The Guardian — 25 of the best places to stay in Greece and the Greek islands
Santorini’s luxury boutique hotels have a ringside seat to one of the most dramatic seascapes in the world. The island is arguably the most photogenic of all the Cyclades, the white washed Greek island group of the southern Aegean. Villages of boxy white houses and white painted caves cling to tops of 1,000 foot cliffs, the rim of a lava-stained caldera, like seven-minute icing on a Christmas fruitcake. The whole island is actually a huge, dormant but still active volcano, its cliffs the boundaries of a lagoon. And in the center, a blackened island, Nea Kameni, is the surface evidence of that “dormant” volcano, still belching sulphur into the sea. With plains that slope away to beaches to the west, behind the cliffs, one wonders why so may gorgeous settlements, filled with expensive, luxury hotels, restaurants and shops, choose to spread across the rim and slopes of the volcanic caldera. Perhaps it’s that volcano. Best keep an eye on it. More than 4,000 years ago its eruption destroyed the Minoan civilization — here and on Crete. And it erupted three times in the 20th century, most recently in 1950. Meanwhile, you can live it up in champagne style at these five glorious hotels.
Despite their superficial identikit looks, Santorini’s luxury hotels come in a surprising variety of shapes and sizes each with its own unique features. But based on our spring 2018 experiences as the guest of five special hotels, we can attest to these qualities they all share:
A very high staff to guest ratio resulting in attentive and patient service. Glamorous hot tubs or private pools Free, relatively reliable wi-fi and international cable television if you can’t tear yourself away from the news. Amazing views of the caldera and the sunset Romantic, indulgent privacy.
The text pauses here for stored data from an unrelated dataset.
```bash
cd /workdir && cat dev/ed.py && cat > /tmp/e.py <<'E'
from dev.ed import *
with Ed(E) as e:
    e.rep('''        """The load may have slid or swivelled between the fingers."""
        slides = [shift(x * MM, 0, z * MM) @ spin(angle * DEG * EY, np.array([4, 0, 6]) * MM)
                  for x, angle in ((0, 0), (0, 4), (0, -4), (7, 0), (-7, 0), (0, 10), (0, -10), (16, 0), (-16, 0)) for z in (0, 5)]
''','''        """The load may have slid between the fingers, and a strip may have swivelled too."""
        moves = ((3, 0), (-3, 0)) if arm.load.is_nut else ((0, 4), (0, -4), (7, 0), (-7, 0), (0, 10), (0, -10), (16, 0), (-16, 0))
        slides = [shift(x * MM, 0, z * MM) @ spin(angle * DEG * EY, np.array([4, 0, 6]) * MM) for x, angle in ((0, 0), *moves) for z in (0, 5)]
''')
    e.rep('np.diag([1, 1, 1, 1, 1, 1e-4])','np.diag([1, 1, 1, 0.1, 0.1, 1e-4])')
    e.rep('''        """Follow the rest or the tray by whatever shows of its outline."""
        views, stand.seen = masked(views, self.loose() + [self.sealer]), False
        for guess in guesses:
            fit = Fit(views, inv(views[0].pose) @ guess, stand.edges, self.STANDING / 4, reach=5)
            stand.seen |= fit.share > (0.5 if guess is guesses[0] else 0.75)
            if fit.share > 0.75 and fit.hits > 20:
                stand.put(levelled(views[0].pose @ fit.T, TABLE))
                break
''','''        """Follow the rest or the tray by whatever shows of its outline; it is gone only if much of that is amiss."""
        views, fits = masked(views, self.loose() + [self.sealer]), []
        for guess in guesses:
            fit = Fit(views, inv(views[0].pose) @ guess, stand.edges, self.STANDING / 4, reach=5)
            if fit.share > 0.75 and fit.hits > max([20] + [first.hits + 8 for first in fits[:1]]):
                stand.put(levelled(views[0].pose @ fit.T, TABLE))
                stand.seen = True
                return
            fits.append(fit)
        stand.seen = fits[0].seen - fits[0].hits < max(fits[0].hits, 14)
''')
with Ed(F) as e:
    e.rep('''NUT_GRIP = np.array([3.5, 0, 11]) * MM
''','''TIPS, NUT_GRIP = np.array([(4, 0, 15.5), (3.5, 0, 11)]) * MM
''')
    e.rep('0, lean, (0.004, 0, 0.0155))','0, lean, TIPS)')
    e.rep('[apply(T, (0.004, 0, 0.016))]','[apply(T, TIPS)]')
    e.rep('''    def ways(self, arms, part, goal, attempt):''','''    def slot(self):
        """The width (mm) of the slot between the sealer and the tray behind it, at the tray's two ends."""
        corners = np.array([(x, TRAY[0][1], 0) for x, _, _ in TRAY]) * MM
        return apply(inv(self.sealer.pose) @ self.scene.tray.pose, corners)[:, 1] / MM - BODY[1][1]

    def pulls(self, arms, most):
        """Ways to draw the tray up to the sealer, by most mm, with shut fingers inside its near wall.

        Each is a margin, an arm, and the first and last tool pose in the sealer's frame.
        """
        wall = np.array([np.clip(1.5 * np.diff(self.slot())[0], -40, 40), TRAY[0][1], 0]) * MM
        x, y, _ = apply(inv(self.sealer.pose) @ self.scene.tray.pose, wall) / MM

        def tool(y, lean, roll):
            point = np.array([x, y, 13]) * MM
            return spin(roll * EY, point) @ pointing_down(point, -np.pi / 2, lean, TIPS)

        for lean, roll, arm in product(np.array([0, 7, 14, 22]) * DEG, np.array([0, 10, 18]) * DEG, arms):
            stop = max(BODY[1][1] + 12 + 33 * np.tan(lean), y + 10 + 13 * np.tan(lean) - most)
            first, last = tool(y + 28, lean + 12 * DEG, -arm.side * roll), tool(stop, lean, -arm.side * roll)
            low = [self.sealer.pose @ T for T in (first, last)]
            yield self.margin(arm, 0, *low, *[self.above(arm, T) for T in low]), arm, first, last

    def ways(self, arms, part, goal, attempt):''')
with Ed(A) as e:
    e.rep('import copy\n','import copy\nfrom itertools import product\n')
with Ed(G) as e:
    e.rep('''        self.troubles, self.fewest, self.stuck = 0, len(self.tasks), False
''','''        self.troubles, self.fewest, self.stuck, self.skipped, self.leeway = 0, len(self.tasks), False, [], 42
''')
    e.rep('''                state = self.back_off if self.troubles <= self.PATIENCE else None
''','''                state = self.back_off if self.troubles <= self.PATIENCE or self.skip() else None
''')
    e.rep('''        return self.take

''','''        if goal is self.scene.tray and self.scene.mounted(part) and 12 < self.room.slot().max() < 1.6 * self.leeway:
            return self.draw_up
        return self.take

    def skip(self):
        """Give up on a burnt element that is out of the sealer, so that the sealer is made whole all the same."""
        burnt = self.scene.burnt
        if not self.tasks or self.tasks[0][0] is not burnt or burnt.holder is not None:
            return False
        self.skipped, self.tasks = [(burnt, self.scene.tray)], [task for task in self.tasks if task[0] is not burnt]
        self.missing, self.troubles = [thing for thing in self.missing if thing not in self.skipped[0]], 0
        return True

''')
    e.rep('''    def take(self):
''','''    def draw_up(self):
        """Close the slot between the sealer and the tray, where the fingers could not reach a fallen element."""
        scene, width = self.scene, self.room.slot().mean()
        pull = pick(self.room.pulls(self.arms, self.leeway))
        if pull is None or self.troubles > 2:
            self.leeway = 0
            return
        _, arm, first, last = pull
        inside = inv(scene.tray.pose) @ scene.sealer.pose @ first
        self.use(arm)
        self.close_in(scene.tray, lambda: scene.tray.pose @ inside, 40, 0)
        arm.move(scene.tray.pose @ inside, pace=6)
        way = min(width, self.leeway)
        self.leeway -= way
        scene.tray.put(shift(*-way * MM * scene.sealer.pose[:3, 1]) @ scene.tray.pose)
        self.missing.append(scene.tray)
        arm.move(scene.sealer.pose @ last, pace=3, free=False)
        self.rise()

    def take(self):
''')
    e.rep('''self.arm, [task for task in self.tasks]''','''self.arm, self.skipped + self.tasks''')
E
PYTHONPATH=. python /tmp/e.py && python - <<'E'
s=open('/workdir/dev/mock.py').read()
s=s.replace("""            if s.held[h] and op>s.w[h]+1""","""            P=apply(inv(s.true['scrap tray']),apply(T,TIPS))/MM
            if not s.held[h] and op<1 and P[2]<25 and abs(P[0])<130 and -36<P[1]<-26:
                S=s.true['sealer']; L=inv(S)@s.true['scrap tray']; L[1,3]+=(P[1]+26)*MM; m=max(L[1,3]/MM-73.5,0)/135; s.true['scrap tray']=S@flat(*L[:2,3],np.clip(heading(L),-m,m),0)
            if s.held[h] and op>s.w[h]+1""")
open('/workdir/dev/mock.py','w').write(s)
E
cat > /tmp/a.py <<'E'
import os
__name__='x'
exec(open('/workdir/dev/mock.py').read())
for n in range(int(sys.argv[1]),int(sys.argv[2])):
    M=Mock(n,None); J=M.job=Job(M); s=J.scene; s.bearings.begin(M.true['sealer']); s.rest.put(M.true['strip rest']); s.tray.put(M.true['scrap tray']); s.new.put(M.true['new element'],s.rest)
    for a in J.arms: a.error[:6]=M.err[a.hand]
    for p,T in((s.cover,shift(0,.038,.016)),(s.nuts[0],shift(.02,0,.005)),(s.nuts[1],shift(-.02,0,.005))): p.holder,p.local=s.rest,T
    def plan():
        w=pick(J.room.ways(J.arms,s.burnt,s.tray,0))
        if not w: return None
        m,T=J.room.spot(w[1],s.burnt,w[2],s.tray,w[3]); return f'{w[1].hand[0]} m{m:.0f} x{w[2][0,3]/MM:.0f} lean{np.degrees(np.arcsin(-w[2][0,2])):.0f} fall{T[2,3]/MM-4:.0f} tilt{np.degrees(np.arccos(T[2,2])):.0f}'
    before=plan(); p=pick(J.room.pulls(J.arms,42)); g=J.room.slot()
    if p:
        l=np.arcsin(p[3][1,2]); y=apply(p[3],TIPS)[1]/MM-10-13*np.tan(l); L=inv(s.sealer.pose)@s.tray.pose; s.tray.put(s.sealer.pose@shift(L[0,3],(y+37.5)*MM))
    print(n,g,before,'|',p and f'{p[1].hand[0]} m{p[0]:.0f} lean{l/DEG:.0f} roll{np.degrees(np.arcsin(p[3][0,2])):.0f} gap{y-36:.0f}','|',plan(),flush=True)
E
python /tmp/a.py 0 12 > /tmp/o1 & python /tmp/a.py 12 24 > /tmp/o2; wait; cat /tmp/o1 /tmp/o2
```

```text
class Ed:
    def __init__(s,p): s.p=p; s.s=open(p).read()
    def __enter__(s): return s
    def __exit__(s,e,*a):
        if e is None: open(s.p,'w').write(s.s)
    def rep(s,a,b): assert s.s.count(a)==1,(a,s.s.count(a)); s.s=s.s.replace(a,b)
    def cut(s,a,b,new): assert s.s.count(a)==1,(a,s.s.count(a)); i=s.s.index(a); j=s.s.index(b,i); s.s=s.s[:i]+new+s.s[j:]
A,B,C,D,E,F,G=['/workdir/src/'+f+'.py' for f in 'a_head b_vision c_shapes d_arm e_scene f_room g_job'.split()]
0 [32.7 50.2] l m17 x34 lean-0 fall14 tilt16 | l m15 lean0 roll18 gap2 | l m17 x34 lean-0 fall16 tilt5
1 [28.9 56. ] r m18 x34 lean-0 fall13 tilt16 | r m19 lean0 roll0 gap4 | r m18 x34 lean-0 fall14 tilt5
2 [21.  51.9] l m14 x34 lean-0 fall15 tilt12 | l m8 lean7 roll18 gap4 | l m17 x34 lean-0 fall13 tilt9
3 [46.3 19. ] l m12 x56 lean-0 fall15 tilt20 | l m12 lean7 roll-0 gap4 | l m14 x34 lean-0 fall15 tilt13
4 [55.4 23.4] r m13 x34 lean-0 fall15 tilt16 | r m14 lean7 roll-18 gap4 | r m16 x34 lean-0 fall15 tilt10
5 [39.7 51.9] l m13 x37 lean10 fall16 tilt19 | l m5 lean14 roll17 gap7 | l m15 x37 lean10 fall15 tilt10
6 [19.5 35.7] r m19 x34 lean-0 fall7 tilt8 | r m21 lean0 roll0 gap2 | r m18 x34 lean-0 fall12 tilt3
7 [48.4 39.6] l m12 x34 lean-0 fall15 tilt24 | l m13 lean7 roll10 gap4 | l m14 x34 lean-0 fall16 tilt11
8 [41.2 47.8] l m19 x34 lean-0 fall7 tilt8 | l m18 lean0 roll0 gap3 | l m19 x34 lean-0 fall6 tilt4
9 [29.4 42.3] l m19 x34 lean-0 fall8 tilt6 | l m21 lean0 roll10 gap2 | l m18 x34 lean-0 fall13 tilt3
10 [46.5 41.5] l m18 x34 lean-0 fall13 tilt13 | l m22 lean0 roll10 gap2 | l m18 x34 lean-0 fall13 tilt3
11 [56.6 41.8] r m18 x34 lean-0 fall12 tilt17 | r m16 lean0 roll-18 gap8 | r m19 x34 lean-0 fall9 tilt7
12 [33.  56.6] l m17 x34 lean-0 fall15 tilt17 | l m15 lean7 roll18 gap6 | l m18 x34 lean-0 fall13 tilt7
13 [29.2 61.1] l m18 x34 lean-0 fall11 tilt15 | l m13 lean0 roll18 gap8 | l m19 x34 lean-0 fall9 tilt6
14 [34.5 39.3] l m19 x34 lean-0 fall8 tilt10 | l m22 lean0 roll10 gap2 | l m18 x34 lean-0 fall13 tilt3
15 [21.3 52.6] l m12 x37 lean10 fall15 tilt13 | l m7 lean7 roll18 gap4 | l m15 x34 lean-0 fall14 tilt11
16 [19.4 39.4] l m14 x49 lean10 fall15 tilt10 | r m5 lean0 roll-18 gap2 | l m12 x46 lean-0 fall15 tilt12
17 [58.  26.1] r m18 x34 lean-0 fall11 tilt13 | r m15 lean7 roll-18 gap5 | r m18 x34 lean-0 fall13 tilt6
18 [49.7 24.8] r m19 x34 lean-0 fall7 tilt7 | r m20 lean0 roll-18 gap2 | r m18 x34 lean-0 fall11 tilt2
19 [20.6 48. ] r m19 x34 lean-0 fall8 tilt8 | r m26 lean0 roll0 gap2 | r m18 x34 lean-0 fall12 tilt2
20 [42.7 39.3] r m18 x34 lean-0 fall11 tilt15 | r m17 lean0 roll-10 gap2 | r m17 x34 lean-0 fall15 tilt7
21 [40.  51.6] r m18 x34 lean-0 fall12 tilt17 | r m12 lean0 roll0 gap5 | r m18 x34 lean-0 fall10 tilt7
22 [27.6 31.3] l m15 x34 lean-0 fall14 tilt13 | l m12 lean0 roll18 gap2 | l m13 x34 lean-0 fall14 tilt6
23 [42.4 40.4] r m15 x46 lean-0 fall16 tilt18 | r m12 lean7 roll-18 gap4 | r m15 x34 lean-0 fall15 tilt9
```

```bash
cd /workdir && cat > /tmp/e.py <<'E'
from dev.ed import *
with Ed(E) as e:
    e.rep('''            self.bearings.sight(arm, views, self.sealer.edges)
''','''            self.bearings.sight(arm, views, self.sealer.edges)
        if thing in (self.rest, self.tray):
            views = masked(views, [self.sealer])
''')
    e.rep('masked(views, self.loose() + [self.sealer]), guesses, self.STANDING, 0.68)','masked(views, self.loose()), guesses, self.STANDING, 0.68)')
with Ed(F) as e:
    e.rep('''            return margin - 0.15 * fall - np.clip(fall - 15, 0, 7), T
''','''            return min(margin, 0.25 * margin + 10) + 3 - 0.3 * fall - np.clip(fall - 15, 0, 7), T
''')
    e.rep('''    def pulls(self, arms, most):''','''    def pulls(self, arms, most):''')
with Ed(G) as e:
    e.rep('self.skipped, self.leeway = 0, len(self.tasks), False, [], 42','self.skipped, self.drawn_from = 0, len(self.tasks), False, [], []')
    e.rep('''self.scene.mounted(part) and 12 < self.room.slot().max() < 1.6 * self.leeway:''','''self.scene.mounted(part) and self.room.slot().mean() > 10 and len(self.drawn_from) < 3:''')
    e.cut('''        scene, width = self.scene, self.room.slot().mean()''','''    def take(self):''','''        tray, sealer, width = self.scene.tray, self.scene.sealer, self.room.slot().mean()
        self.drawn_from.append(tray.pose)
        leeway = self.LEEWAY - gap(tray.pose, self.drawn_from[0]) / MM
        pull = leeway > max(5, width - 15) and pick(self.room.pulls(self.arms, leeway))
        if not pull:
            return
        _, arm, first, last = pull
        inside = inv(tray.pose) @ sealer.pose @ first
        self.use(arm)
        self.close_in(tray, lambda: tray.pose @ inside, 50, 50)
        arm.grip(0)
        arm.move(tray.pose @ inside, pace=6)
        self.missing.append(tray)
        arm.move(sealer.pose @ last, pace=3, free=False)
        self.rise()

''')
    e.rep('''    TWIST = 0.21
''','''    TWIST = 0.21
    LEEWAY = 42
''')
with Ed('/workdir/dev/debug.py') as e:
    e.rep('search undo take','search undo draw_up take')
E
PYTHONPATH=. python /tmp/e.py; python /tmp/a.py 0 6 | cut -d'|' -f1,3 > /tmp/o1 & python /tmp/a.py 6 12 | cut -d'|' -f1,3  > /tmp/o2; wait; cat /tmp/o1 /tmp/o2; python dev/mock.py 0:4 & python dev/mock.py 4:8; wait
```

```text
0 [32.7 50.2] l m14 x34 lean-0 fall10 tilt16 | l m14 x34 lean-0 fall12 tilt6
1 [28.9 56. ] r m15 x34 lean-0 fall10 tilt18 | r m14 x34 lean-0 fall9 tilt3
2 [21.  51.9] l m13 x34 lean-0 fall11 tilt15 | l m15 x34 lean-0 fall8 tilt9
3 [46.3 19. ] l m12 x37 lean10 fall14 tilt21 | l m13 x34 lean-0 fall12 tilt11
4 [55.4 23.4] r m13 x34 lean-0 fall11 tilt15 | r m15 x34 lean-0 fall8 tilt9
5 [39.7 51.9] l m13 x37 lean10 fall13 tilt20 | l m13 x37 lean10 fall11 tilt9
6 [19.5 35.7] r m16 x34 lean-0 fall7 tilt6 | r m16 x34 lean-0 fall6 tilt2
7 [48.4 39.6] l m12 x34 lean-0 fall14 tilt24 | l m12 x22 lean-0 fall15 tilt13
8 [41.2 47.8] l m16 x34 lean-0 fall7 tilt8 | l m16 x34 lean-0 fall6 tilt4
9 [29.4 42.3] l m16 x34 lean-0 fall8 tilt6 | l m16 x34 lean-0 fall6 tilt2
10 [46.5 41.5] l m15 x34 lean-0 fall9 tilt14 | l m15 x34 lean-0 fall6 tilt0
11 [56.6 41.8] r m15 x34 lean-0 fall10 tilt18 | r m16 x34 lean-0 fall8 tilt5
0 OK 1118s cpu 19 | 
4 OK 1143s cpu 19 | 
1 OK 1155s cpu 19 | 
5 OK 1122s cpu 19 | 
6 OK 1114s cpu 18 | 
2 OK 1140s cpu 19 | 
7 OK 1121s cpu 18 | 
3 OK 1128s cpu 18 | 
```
Even when the island is crowded with day trippers from the twice weekly visits of cruise ships, guests at these boutique hotels can be in a world of their own.
There is no getting away from the fact that most of these hotels are pricey by anyone’s standards. But they provide memorable, once-in-a-lifetime experiences for honeymoons, anniversaries and special, romantic getaways.
And a note about the steps: Santorini is essentially the shell of a mountain and access to its Caldera hotels often involves negotiating long or zigzag flights of stairs, frequently without handrails. Most that we visited are not suitable for visitors with mobility issues.
From about two hours before the sunset, hundreds of people wielding Nikons, smartphones and selfie sticks swarm ruins of Oia Castle on the northwest tip of Santorini for the daily spectacle of the sunset. If you are a guest at the Oia Mansion, you can toast each other with cocktails and watch the spectacle — of both the sunset and the tourist multitude — from your private rooftop retreat, well above the melee and the noise.
Or, even better, you can watch while floating in your nice warm hot tub, angled just perfectly to salute the last rays of the sun.
The mansion, a distinctive, pink and blue confection on four levels, with spectacular views of the lagoon and the open sea, has been in the Nomikos family of ship captains and ship owners since 1870. It’s a registered Greek Cultural Heritage Building, a neoclassical landmark and a very comfortable four-bedroom house. Oia Mansion accommodates up to eight very lucky people in a combination of period splendor (dining room, sitting room,captain’s office) and traditional island style (minimalist, white washed bedrooms, most with outdoor access).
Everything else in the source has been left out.